Fajas y cinturones correctores

Cuidados de la columna vertebral

Hay muchos tipos de ayuda para la columna vertebral, también se las conoce como corsés u ortesis. Normalmente son utilizadas para tratar el dolor lumbar. Que puede ser causado por varias razones como una enfermedad degenerativa, algún traumatismo, fractura o lesión, una malformación espinal (como la escoliosis o la lordosis), o simplemente para proteger la espalda cuando cargamos peso. El corsét también puede usarse para inmovilizar la columna vertebral después de una cirugía o en los periodos de rehabilitación.

Material del corsét

Existen corsés rígidos fabricados en termoplástico, pero éstos se hacen a medida. En cambio los normales, pueden ajustarse a cualquier persona, ya que son regulables. Se ajustan con cordones que se pueden atar en la parte posterior, frontal o lateral. En la mayoría de los casos, estos tirantes son muy resistentes y están hechos de algodón o nylon. A pesar de lo que se piensa, suelen ser bastante cómodos.

Funcionalidad del corsét

Los corsés aumentan la presión en el abdomen, lo cual reduce la cantidad de peso en la estructura espinal de la zona afectada. Al reducir la presión sobre las vértebras y las articulaciones, crea un sostén que protege su columna vertebral y le ayuda a recuperarse más rápido.

El corsét suele ser de tela liviana, pero puede contener barras de metal que refuerzan la inmovilización y ayuda a mejorar la postura. Estas barras rígidas se pueden agregar o quitar según las necesidades de cada tratamiento. Hay que tener en cuenta que es muy importante que el corsét se adapte a su cuerpo. Por eso hay que tomar bien las medidas antes de comprarlo y si hace falta, que un ortopedista se asegure de que está siendo usado correctamente. La duración del uso del corsét puede variar según el paciente, y para ello siempre conviene seguir las indicaciones de su médico.

Faja para trabajar

El dolor lumbar es el segundo síntoma más común por el que visitamos a nuestro médico. Suele afectar a hombres y mujeres de 25 a 45 años. Esto provoca muchas bajas y su consecuente disminución de la productividad a nivel laboral. Por ello, lo mejor es prevenir este dolor, y una forma muy eficiente es utilizando una faja protectora de la zona lumbosacra. Que resulta ser siempre la más afectada. No solo si cargamos peso en nuestra actividad diaria, sino también para los puestos de oficina en que la persona permanece mucho tiempo sentada, y generalmente en una mala posición. En un principio puede parecer que estamos cómodos, pero la mala postura trae futuros problemas de espalda que conviene prevenir, ya que luego son difíciles de tratar.
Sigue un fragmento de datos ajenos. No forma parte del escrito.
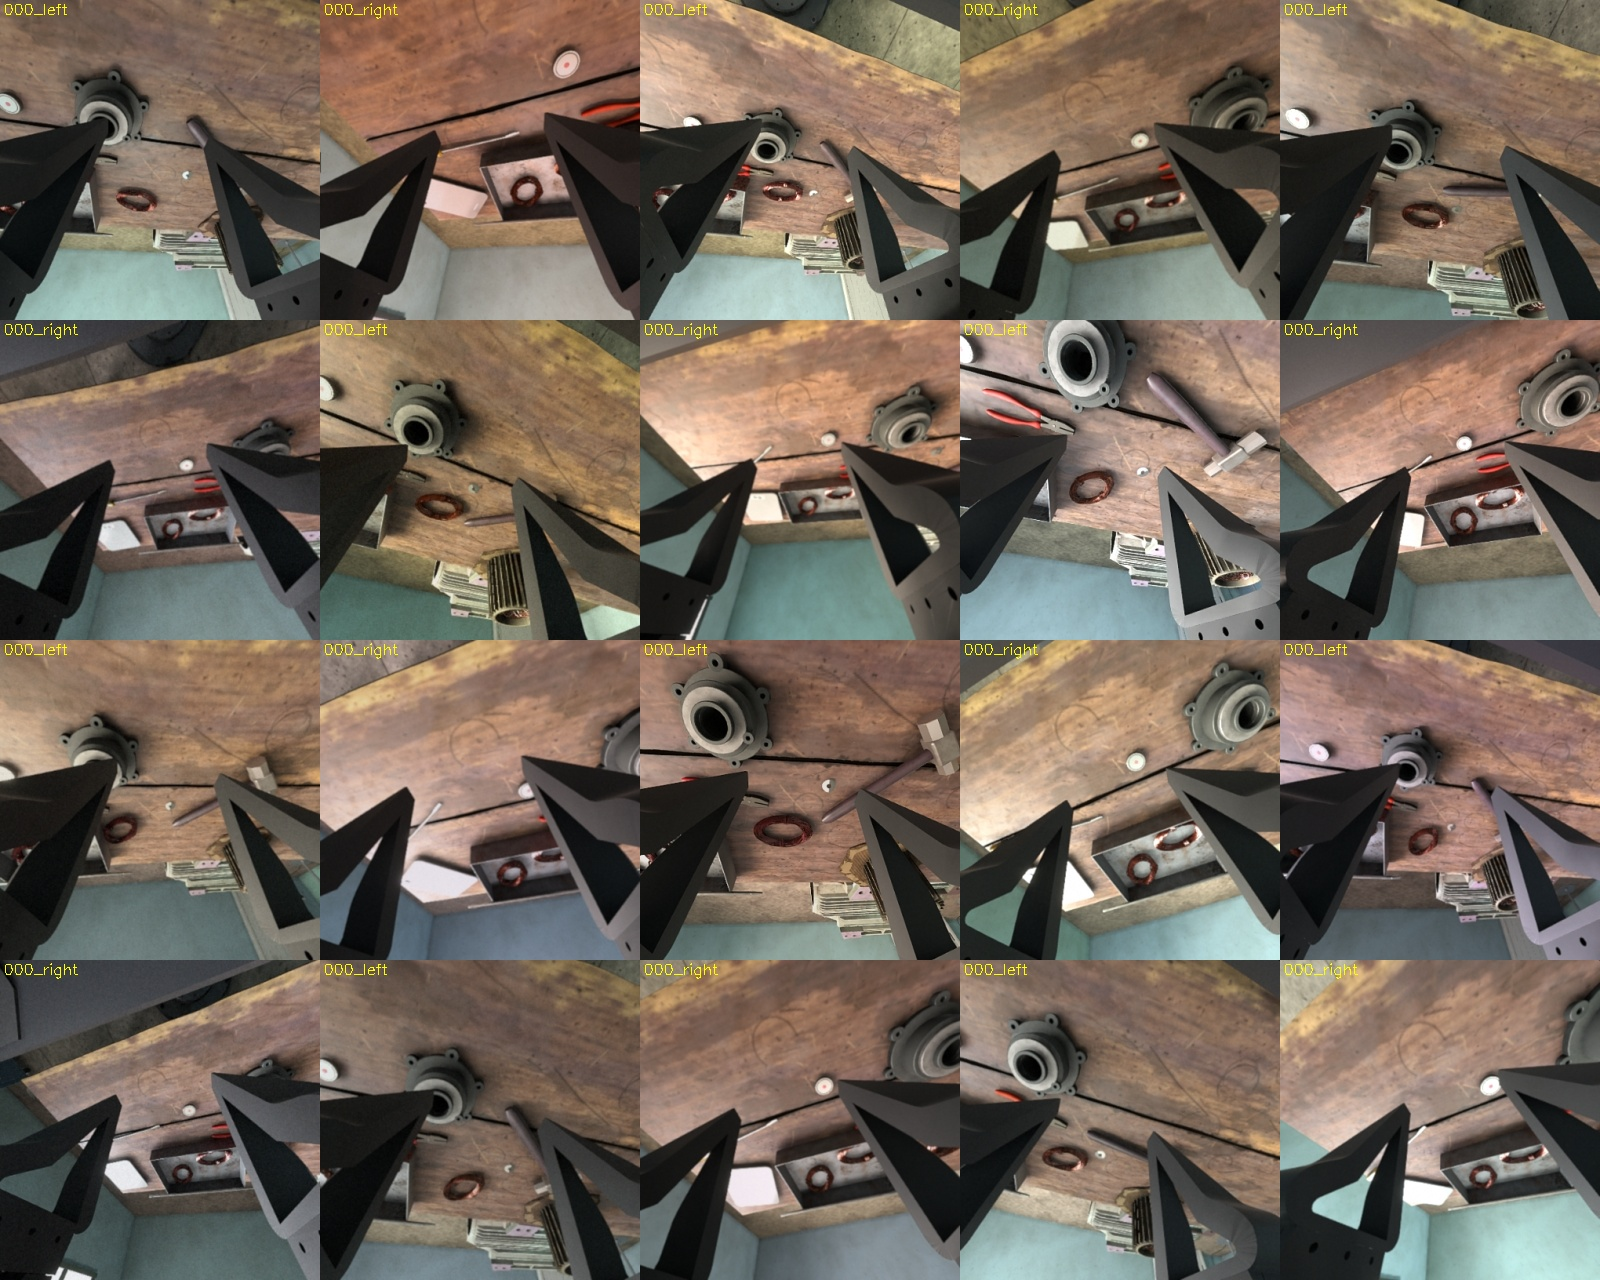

Esta faja mantiene la zona recta en la posición adecuada y nos hace de soporte en cualquier movimiento que hagamos.

Modelos de fajas

Hoy en día existen miles de modelos y materiales, por lo que es muy fácil hallar una personalizada para cada paciente. Aunque el material más conocido es el neopreno, que podemos encontrar en farmacias, tiendas de artículos deportivos, ortopedias y también online. Hay que tener en cuenta que si bien pueden ayudar a prevenir el dolor de espalda, no ayudarán a curarse, pero sí ayudan a que la recuperación sea más rápida en caso de alguna cirugía. Un fisioterapeuta puede indicarte el mejor modelo según tus necesidades. Algunas fajas contienen elementos de masaje y calentamiento que alivian aún más la tensión en la espalda.

Beneficios de usar una faja

  • Puede corregir una malformación, debido a problemas congénitos o adquiridos (escoliosis, lordosis, etc.).
  • Facilita la recuperación en el proceso de rehabilitación después de una cirugía de espalda.
  • Limita el movimiento. Permite que la lesión se cure por sí sola aliviando la excesiva demanda de los músculos.
  • Estabiliza la espalda. Proporciona un apoyo a la columna vertebral y el abdomen, aliviando el dolor y mejorando la postura.
  • Proporciona ayuda para aliviar el dolor causado por la lesión o movimientos determinados.